Sceneggiatura: Andrew Birkin, Gérard Brach, Howard Franklin, Alain Godard

Cast: Sean Connery, Christian Slater, F.Murray Abraham

Musiche: James Horner

Produzione: Italia, Germania, Francia 1986

Genere: Thriller

Durata: 130 minuti

logo 20th century fox   Trailer

 

christian slater e sean connery ne il nome della rosa  f. murray abraham e michael lonsdale  il nome della rosa sala amanuensi

 

Regia: stellastellastellastella

Interpretazione: stellastellastellastella

Sceneggiatura: stellastellastellastella

Musica: stellastellastella

Giudizio: stellastellastellastella

 

Trama

Medioevo. In un’abbazia benedettina dell’Italia del nord giungono il dotto frate Guglielmo da Baskerville (Sean Connery) e il suo allievo Adso De Melk (Christian Slater), chiamati a indagare su alcune morti violente. Fra presunti eretici e accuse mosse dalla spietata Inquisizione, si presume che alla base degli omicidi si celi un misterioso libro.

Recensione

Il romanzo Il nome della rosa di Umberto Eco necessitava per argomenti e valenza storica di una trasposizione cinematografica che fosse all’altezza della sua espressività letteraria e delle sue profonde deduzioni.

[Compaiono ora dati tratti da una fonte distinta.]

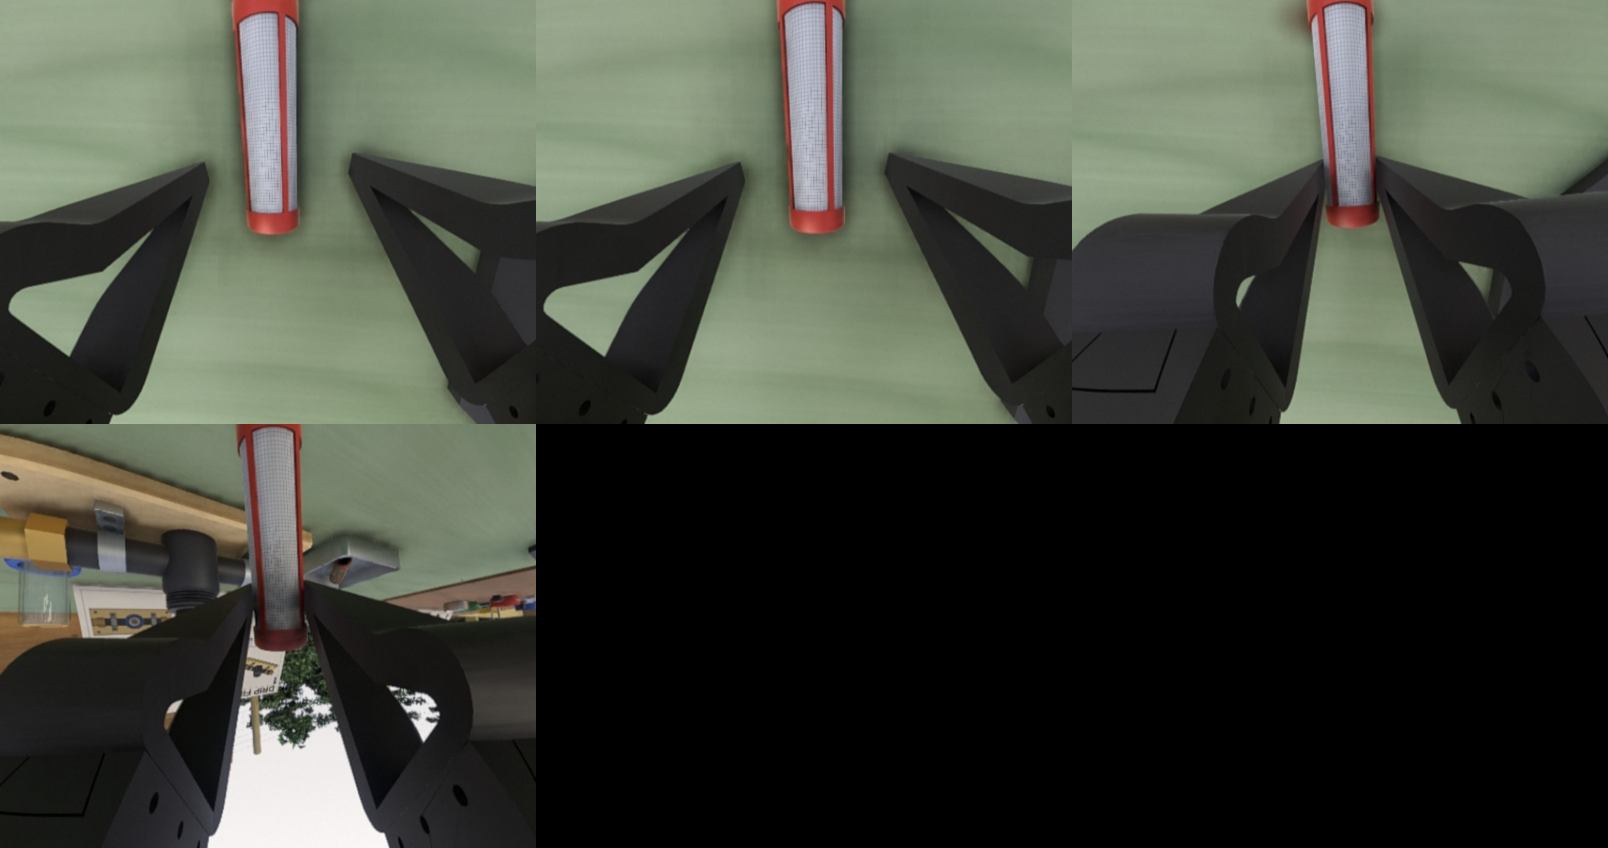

Ebbene, il progetto ha avuto esito con una certa ambizione, una co-produzione notevolmente studiata e messa in atto unendo visioni e risorse di Italia, Germania e Francia, un’alleanza logistica forte e matura.

Il regista Jean-Jacques Annaud si prodiga a favore di una sceneggiatura difficile, molto intricata, ricca di intrecci e parafrasi talvolta ambigue, tenendo in conto il fatto che storicamente la vicenda è collocata e proprio per questo non suscettibile di alcun errore di leggerezza.

L’impegno, tuttavia, non si presenta gravoso solo per la regia, ma anche per la scenografia, obbligata a ricostruire uno sfondo credibile a livello temporale e pregno quanto basta di misticismo. L’abile Dante Ferretti ha fatto di più, allestendo il set nell’antica abbazia di Eberbach e arricchendone gli interni con uno stile perfettamente idoneo all’epoca medievale.

La trama si inserisce in un contesto da thriller appassionante, ma in esso vi sono motivi ben più alti e culturalmente pregnanti, tali da stimolare a livello letterario l’immaginazione di coloro che credevano di sapere tutto sulla vita archetipica del religioso di fine ‘300.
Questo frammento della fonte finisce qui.